À l’intention de ceux qui Le rabaissent au
niveau de Sa création, Dieu dit, dans le Coran :
« Rien ne Lui ressemble. » (Coran 42:11)
À ceux qui Lui
attribuent un fils, Il dit:
« ... il ne sied nullement à (la majesté) du Tout Miséricordieux d’avoir
un fils! » (Coran 19:92)
À ceux qui croient qu’Il a créé le
monde à partir de Lui-même :
« Quand Il décide une chose, Son commandement se résume à dire :
« Sois », et elle est aussitôt! » (Coran 36:82)
Aux polythéistes, Il affirme :
« Dieu ne S’est point attribué de fils et il n’existe aucune autre
divinité avec Lui; sinon, chaque divinité se serait sûrement emparée de ce
qu’elle aurait créé, et certaines en auraient dominé d’autres. » (Coran
23:91)
Et Il demande aux athées :
« Ont-ils été créés à partir de rien? Ou sont-ils eux-mêmes les
créateurs? » (Coran 52:35)
Puis, faisant référence à Jésus et à sa mère, Marie, Il confirme qu’ils n’étaient autres que des êtres
humains :
« ... ils consommaient tous deux de la nourriture. » (Coran 5:75)

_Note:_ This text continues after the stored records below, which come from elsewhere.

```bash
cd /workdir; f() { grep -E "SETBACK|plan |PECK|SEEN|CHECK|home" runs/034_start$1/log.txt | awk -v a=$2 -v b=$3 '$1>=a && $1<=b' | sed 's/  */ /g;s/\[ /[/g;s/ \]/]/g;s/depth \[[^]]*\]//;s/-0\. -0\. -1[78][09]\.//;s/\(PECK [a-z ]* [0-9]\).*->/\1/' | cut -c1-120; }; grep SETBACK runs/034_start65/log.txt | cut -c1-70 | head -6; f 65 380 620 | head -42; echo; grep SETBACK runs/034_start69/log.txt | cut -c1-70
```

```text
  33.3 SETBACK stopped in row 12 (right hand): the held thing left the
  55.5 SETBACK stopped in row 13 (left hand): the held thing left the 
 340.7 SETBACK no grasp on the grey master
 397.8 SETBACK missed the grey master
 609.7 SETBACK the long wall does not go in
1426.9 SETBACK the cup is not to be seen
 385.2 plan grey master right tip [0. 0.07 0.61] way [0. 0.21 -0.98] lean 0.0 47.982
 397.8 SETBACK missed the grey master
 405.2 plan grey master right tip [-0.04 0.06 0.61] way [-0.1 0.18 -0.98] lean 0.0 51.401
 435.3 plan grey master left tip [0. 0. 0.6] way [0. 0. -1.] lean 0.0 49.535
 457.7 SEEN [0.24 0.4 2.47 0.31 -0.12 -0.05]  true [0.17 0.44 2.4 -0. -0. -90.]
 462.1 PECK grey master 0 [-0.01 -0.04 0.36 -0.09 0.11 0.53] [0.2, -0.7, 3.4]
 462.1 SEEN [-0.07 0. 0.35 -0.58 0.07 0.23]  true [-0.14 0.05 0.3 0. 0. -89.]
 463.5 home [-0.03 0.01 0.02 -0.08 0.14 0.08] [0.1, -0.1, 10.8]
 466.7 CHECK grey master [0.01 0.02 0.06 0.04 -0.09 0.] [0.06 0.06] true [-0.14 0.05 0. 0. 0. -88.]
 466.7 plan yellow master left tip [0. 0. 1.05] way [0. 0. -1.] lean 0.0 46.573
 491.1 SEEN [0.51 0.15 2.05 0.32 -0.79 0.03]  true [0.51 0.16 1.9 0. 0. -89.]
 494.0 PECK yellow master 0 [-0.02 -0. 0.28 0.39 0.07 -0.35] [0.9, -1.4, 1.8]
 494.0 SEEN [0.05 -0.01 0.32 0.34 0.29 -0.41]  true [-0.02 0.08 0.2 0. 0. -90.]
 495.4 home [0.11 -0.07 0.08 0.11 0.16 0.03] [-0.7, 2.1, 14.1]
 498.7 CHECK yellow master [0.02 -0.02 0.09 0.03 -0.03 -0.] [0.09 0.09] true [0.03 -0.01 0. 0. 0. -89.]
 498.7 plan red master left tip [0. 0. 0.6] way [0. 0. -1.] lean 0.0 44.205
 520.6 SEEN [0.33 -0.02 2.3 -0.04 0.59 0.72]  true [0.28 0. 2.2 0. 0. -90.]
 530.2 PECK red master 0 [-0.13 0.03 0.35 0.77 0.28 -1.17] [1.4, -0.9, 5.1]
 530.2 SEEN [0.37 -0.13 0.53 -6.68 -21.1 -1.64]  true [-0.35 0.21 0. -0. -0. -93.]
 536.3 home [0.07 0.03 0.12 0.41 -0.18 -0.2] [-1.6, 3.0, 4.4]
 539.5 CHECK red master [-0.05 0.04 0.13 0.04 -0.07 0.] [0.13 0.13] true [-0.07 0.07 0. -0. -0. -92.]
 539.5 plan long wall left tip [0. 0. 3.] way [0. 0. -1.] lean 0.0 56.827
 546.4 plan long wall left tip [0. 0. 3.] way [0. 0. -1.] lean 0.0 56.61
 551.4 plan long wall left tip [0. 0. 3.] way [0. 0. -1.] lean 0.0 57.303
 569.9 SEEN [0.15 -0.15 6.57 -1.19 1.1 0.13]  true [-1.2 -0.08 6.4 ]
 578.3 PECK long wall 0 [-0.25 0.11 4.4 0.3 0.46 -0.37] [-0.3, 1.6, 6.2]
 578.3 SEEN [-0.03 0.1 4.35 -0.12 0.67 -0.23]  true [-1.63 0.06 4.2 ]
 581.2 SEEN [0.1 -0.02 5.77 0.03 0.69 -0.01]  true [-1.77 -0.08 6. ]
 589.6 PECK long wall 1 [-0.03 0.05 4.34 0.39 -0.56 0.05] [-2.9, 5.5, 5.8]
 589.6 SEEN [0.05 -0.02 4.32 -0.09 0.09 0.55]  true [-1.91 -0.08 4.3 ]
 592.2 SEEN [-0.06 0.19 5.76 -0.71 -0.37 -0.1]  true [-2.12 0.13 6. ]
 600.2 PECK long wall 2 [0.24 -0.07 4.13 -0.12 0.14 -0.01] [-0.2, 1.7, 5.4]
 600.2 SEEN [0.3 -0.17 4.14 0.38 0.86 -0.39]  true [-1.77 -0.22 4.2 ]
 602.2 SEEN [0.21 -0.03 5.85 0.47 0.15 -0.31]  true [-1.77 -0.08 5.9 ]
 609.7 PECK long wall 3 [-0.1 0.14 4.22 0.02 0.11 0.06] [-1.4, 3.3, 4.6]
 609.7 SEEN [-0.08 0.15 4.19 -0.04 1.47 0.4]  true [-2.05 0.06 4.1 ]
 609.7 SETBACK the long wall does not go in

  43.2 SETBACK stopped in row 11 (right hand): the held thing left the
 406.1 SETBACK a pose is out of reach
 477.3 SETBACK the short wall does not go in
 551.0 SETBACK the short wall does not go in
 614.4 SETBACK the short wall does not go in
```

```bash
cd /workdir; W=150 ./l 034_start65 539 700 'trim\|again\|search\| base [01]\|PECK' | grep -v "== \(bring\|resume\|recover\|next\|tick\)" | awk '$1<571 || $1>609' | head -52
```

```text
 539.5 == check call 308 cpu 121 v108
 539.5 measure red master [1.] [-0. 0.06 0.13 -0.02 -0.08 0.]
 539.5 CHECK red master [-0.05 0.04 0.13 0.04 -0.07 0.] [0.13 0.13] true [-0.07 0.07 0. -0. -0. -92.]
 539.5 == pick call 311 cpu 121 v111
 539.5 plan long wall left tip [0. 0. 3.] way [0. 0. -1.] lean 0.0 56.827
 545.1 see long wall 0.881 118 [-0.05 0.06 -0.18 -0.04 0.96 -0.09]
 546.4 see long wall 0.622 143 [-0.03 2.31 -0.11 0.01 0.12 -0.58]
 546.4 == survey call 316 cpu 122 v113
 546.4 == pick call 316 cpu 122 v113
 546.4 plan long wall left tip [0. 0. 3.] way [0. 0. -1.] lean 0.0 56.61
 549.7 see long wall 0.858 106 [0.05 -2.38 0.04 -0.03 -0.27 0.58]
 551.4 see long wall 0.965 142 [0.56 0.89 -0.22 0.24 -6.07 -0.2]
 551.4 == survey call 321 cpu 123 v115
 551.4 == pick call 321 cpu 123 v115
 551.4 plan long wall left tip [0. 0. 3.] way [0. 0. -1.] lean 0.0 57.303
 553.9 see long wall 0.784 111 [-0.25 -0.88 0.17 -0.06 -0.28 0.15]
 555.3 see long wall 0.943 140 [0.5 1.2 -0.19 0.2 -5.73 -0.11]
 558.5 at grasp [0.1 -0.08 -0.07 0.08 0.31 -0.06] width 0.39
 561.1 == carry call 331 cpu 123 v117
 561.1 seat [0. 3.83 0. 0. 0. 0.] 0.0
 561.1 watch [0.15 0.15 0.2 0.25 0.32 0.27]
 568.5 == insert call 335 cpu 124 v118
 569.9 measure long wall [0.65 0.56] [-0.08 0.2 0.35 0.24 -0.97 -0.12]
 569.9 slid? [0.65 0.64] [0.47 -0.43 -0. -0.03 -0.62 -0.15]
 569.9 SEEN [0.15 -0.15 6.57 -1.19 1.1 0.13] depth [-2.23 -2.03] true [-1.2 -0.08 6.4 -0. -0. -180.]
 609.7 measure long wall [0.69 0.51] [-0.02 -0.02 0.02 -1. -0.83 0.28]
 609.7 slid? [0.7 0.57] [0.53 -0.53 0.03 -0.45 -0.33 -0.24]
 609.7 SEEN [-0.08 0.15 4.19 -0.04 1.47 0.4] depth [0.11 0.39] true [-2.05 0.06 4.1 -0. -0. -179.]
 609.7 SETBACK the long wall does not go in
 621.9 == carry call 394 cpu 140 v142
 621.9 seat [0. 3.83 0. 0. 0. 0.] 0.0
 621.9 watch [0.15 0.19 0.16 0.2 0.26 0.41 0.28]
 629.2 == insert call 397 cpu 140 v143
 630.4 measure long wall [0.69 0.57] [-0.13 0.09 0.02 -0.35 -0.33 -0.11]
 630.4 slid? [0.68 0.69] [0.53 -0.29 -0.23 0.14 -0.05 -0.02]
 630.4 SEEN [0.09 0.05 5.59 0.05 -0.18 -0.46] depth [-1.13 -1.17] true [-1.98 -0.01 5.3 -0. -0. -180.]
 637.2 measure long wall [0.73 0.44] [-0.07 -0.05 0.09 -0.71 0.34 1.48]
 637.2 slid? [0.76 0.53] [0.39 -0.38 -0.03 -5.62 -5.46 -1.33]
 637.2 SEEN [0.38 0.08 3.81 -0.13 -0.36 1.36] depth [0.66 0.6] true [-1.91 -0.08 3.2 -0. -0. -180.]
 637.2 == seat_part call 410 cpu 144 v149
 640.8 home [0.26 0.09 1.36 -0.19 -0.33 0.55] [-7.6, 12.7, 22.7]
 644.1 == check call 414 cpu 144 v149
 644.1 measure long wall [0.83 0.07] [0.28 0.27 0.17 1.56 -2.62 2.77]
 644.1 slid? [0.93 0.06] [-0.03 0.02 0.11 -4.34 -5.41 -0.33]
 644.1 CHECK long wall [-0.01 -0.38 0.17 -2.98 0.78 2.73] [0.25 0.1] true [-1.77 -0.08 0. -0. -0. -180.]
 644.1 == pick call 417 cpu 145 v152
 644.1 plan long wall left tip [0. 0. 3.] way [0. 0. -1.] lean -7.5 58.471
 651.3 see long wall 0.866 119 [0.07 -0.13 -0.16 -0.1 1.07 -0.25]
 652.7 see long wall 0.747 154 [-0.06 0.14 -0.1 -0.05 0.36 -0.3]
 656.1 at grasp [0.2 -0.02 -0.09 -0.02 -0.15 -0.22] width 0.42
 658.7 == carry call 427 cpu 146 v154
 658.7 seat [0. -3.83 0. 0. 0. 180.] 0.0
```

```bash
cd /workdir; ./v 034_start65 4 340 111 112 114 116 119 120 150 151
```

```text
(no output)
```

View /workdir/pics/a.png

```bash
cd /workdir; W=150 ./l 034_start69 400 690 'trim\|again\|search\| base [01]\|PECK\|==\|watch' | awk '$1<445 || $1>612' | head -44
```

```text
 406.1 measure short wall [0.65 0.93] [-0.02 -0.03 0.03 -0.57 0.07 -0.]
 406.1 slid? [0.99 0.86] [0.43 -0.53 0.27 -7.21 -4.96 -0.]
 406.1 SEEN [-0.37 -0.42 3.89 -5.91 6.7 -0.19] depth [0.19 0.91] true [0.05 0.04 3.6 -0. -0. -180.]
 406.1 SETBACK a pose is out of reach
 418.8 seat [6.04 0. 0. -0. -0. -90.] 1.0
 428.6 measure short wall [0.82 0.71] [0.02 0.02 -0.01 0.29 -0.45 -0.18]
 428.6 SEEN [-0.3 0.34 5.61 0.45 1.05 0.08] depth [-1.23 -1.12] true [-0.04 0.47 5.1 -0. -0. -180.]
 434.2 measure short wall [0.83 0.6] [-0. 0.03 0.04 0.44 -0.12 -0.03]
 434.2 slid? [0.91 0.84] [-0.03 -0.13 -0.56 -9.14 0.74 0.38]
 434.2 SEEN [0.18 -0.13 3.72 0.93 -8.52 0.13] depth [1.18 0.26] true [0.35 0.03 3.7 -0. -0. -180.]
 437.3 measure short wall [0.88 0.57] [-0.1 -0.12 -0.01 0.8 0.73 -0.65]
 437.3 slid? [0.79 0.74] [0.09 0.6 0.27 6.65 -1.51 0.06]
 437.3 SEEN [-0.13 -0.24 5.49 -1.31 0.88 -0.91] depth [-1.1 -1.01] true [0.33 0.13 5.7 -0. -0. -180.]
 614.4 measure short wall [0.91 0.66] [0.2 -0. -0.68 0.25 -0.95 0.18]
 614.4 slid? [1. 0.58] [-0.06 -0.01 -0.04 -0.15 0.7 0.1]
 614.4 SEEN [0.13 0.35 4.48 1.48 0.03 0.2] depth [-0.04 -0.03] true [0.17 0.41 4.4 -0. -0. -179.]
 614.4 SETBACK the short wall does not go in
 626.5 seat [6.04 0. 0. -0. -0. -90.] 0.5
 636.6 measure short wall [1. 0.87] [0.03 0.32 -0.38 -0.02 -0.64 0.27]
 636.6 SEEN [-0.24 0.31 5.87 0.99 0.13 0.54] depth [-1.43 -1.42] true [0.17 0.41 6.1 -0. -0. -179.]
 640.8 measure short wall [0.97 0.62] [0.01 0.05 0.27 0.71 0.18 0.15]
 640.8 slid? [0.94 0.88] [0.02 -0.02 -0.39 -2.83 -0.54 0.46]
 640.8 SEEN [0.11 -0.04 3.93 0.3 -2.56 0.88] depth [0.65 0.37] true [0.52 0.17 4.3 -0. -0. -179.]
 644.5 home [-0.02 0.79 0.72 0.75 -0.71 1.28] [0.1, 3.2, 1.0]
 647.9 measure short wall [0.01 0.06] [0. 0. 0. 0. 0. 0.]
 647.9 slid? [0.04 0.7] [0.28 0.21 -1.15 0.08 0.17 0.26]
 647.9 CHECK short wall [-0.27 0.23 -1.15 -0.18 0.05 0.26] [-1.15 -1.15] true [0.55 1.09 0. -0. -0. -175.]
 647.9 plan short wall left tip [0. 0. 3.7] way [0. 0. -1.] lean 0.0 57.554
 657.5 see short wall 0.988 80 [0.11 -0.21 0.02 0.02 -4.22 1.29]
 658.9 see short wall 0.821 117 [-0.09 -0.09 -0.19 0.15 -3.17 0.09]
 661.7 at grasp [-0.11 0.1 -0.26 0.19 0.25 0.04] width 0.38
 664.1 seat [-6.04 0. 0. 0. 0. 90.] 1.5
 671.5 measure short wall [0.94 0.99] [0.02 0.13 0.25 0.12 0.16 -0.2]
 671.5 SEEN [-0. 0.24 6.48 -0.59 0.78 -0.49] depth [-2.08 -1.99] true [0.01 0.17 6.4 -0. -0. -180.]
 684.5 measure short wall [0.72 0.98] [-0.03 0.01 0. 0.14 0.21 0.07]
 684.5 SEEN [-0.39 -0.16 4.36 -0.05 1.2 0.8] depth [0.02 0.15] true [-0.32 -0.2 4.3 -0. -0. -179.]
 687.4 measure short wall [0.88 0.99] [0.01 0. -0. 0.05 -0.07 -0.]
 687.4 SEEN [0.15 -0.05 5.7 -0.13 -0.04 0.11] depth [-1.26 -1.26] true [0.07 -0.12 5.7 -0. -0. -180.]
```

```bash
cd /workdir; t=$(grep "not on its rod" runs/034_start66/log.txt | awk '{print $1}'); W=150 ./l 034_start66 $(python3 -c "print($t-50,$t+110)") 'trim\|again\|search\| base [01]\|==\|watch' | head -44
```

Il est très important, pour chaque
personne, de bien saisir le concept selon lequel Dieu ne peut S’incarner en
homme, car il constitue la différence fondamentale entre l’islam et les autres
religions. Toutes les autres religions, sans exception, ont une vision déformée
de Dieu, à des degrés divers. Le plus important à retenir, c’est que jamais
Dieu ne S’est incarné sous quelque forme que ce soit. Dieu est unique et Lui
seul mérite d’être adoré par Sa création. Croire qu’un homme est Dieu et
adorer cet homme est le plus grand péché que les hommes puissent commettre sur
cette terre. Comprendre cette vérité est extrêmement important, car c’est elle
qui peut mener l’homme au salut. Nul ne peut atteindre le salut sans croire à
cette réalité, bien que cette croyance ne soit pas l’unique clef du salut. Car
une croyance saine et véritable doit être mise en pratique et non pas demeurer
simplement au niveau du savoir et des connaissances. Une personne doit mener
une vie vertueuse basée sur la vérité et sur des croyances saines pour atteindre
le salut. Mais le point de départ consiste à bien connaître Dieu et Ses
attributs et à savoir et croire, tout au fond de soi, qu’il ne S’est jamais
incarné en homme ni sous aucune autre forme.